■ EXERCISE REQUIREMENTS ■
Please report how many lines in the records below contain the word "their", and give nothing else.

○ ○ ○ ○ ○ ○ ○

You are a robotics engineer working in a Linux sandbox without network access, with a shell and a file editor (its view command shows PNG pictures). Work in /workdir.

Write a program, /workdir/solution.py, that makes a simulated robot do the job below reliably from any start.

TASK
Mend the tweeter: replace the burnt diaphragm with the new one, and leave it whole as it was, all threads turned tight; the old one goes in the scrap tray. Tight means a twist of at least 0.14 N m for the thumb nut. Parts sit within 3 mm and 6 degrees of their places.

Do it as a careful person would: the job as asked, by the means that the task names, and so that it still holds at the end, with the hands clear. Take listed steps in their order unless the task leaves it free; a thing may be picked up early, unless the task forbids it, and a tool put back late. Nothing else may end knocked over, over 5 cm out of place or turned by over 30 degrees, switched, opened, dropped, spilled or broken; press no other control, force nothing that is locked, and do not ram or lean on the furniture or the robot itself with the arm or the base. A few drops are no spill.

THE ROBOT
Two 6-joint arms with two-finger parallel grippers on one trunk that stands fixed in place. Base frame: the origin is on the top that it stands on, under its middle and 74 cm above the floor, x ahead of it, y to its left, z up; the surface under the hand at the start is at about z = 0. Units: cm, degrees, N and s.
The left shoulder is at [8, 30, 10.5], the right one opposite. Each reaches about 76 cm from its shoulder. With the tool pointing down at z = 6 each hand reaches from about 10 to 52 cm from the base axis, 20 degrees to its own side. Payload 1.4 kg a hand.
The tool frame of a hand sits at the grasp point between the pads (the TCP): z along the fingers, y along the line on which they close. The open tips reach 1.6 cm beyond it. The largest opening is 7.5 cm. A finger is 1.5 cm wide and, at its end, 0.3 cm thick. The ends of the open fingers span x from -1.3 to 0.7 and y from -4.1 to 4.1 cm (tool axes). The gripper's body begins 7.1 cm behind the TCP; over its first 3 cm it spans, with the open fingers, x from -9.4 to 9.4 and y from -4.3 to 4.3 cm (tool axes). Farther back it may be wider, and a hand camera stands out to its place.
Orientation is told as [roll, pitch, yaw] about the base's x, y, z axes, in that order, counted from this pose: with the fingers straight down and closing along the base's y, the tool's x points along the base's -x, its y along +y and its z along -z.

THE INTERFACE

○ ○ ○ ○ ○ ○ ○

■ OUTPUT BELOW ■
2